Dragging his injured leg behind him, Odion clambered over the bluff and slipped down to sit at his father’s side. “You have not left me yet” The giant pulled off his tunic and began to rip it into tourniquet strips. “I can drag you back to Stonehome.”
Gavorial laid a hand on his son’s arm. “How can I continue to walk the warrior’s path without legs?” The stone giant began to shiver, and his voice grew weak. “Let me depart proudly the life I have chosen.”
Odion’s big shoulders fell into a slump. He slipped an arm around Gavorial’s neck and cradled his father’s head in the crook of his elbow. “It shall be written that you died with pride and grace, my father.”
Gavorial managed a weak smile. “Let it also be written that I was felled by the dauntless firbolg Tavis Burdun,” he said. “And that we both fought well, in causes as legitimate as they are ancient”
Odion nodded. “I shall inscribe the record myself.”
Tavis rose and started forward to say his own farewells, but before he had taken three steps, a deep groan slipped from Gavorial’s mouth. The giant’s black eyes went gray and vacant, and the purple shadow of death crept down his face.
Odion let Gavorial’s head slip from his lap, then stood and looked to the eastern horizon. “I shall see you in Twilight, my father.”
The stone giant turned and limped away, leaving Gavorial’s body behind as though it were no longer of consequence.
The shepherd boy clambered down the bluff and ran to Tavis, panting heavily from his long sprint. “You won!”
The scout shook his head. “I prevailed,” he corrected. “Gavorial was not evil, and in killing him I also lost.”
The youth shrugged. “You survived. I’m glad of that”
Tavis nodded. “We can be thankful for that.” He looked down at the youth. “What is your name?”
“Eamon Drake at your service.” The youth bowed. “And you would be Tavis Burdun, am I right?”
“You are,” Tavis answered. He looked toward the ledge on Wyvern’s Eyrie, where the boy’s mother and sisters still stood, nervously eyeing the injured giant limping toward them. “Can you get back onto the ledge with your family?”
“They have a rope they can lower.”
“Good.” Tavis pulled one of his regular arrows from his quiver and handed it to the youth. The shaft was only an inch shy of being as tall as the boy. “Take this to Earl Wendel. He’ll recognize it by its length and know you speak in my name. Tell him the giants have trapped Queen Brianna in Cuthbert Castle.”
The boy’s eyes went wide.
“Earl Wendel is to send a rider to summon the Queen’s Guard from Castle Hartwick, and he is also to gather as many warriors from his own fief and those of his neighbors as he can,” Tavis said. “When the Queen’s Guard reaches Wendel Manor, you are to lead the entire army back over this pass. Do you understand?”

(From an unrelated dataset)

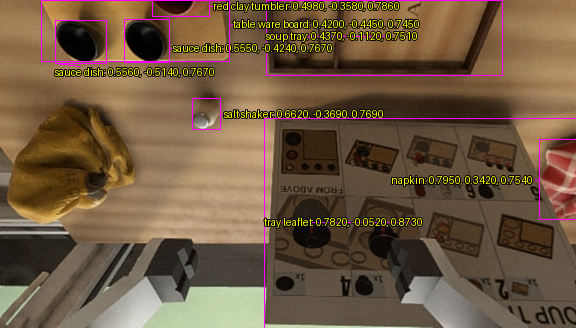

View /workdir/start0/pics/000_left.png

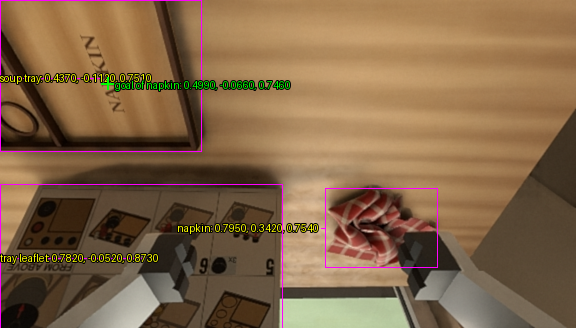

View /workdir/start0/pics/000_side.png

Eamon managed to close his gaping mouth, then nodded. “You can trust in me.”
Tavis clapped the boy’s shoulder. “I know I can.”
“Sir, if you don’t mind me asking, what are you going to do?” the youth inquired. “You’ve seen how narrow the canyon is. You’ll never get past all those frost giants.”
“Don’t you worry about that,” Tavis said. He pulled Basil’s runemask from his satchel and turned toward Gavorial’s corpse. “They won’t even try to stop me.”